Here’s a Blueprint for State-Focused Nutrition Advocacy
For food bank advocates seeking to sway their state legislatures toward policies that promote health and nutrition, Dariush Mozaffarian has some guidance about where to push.
States can take advantage of three big federal tools, each with a lot of funding behind them, to promote a healthier populace, said Mozaffarian, who is Dean of the Friedman School of Nutrition Policy and Science at Tufts University.
The biggest of the three is Medicaid, which states administer. Using Section 1115 waivers, states now have the opportunity to use Medicaid to pay for nutritious food (more on that here). While five states so far have been approved to do so (including Oregon, Arkansas, Arizona, Massachusetts and more recently California), the pathways for using Medicaid for food are relatively new. Mozaffarian said he is in communication with the Department of Health and Human Services to “encourage it to put out very clear guidance to all the states” on how to leverage Medicaid for better nutrition.
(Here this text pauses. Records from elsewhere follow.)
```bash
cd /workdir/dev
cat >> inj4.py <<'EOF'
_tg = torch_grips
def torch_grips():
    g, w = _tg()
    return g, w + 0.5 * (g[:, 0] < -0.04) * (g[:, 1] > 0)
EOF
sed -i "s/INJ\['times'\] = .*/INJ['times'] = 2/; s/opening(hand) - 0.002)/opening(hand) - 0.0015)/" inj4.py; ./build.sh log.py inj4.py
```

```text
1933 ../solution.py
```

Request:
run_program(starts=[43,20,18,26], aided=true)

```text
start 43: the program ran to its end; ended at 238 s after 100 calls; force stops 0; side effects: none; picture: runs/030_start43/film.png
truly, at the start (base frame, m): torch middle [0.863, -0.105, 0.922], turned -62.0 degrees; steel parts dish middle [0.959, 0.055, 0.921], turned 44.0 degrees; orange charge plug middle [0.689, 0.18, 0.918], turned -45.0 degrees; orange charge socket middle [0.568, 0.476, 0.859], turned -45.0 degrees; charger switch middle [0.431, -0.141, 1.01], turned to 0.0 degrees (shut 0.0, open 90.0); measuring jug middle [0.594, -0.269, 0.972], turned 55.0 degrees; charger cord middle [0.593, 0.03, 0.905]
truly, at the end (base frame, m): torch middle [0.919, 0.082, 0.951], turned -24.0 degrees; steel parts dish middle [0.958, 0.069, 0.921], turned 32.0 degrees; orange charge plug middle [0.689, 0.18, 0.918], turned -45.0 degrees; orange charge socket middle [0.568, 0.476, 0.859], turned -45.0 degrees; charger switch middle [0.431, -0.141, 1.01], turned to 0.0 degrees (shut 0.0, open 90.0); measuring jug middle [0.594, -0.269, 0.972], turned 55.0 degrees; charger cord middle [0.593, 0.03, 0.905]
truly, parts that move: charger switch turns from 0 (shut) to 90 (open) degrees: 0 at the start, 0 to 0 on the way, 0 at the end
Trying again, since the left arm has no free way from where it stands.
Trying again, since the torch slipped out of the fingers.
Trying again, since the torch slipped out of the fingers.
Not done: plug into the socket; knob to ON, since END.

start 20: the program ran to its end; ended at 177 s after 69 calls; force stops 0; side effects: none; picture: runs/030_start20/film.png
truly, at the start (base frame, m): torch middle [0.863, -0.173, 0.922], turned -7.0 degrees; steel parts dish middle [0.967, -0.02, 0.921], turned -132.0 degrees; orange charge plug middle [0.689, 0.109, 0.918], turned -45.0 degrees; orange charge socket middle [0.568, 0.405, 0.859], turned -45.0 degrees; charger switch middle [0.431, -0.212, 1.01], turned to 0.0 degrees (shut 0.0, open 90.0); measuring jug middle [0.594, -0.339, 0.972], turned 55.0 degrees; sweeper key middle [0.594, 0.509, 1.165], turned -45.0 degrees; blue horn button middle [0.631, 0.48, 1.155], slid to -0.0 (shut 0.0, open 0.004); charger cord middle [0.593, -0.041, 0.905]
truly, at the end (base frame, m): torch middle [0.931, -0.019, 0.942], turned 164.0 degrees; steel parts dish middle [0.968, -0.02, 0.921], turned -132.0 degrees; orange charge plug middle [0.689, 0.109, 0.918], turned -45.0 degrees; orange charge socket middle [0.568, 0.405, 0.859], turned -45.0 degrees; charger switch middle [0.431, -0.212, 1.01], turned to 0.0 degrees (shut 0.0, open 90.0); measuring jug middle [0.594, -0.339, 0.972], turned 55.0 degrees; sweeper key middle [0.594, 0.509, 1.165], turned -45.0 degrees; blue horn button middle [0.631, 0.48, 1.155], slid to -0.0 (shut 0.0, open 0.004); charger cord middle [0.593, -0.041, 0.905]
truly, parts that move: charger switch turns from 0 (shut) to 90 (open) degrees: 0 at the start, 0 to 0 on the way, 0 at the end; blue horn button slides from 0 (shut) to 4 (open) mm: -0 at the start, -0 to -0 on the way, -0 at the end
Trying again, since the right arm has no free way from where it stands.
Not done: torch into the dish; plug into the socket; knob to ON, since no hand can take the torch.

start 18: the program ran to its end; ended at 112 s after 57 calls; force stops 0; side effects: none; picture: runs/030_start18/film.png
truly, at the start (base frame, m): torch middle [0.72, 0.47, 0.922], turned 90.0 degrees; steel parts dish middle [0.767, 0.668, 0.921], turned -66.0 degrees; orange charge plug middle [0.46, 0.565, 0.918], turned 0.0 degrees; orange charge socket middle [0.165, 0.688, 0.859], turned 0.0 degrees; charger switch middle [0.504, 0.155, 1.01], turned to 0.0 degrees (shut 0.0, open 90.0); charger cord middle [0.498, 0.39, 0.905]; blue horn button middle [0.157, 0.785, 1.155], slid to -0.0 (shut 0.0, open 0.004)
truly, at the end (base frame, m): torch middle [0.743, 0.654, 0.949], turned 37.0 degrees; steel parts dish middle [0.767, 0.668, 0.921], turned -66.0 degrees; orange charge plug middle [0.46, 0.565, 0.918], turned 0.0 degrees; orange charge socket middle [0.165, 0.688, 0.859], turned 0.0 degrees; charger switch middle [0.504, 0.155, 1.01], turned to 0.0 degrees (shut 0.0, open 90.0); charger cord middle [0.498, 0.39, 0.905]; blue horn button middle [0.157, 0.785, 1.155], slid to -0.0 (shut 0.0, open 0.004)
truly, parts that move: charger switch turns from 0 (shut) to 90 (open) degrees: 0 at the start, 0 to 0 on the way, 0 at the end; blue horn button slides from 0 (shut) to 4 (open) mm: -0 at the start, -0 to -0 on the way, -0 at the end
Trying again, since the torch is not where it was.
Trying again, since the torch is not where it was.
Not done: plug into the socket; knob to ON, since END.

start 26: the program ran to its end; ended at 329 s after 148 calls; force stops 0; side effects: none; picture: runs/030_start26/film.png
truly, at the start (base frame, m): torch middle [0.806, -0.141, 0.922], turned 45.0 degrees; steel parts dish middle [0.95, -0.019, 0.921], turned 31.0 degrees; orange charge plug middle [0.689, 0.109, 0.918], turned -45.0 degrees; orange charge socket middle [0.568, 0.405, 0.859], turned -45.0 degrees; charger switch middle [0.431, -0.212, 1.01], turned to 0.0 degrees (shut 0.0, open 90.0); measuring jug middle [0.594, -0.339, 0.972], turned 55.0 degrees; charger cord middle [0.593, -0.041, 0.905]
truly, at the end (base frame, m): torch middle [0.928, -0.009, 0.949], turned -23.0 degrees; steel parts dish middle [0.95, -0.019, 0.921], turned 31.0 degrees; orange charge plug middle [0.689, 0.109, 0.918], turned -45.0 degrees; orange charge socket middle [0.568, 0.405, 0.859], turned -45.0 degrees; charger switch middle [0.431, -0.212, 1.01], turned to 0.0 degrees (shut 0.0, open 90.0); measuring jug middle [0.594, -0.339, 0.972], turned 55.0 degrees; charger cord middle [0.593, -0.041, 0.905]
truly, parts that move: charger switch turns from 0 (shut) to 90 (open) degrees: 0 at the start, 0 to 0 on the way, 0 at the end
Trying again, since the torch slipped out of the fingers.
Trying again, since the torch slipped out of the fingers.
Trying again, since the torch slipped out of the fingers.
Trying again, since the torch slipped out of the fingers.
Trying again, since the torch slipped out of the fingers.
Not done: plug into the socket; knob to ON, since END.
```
The second federal tool is SNAP, which has long been important to ensuring food security, but unlike WIC or school meals, does little to ensure nutrition security, Mozaffarian contended. He would like to see states initiate pilot programs that would deploy SNAP in healthier ways, such as using it to pay for hot meals or promoting incentives for healthy food purchases. “We have to have more innovation in SNAP,” he said.
Finally, states can strive to make improvements in school meals, another big federally backed program. One route is to permanently ensure free school meals for all kids, regardless of their household income, as a slowly growing number of states are doing. Another is to impose nutrition standards that are stronger than the federal standards, particularly around whole grains, sodium and added sugars, Mozaffarian said.
At the state level, there are various regulatory actions states could take, such as imposing a tax on soda and sugary beverages or putting warning labels on food that are high in sodium. Mozaffarian made his comments at a summit organized by the Hunger to Health Collaboratory in November. Food Bank News was made aware of them last week through the publication of the organization’s newsletter.
Mozaffarian, who co-chaired a task force that advised the recent White House Conference on Hunger, Nutrition and Health, was optimistic that many of the legislative recommendations coming out of the conference would be adopted, despite the House having a slight Republican majority following the mid-term elections.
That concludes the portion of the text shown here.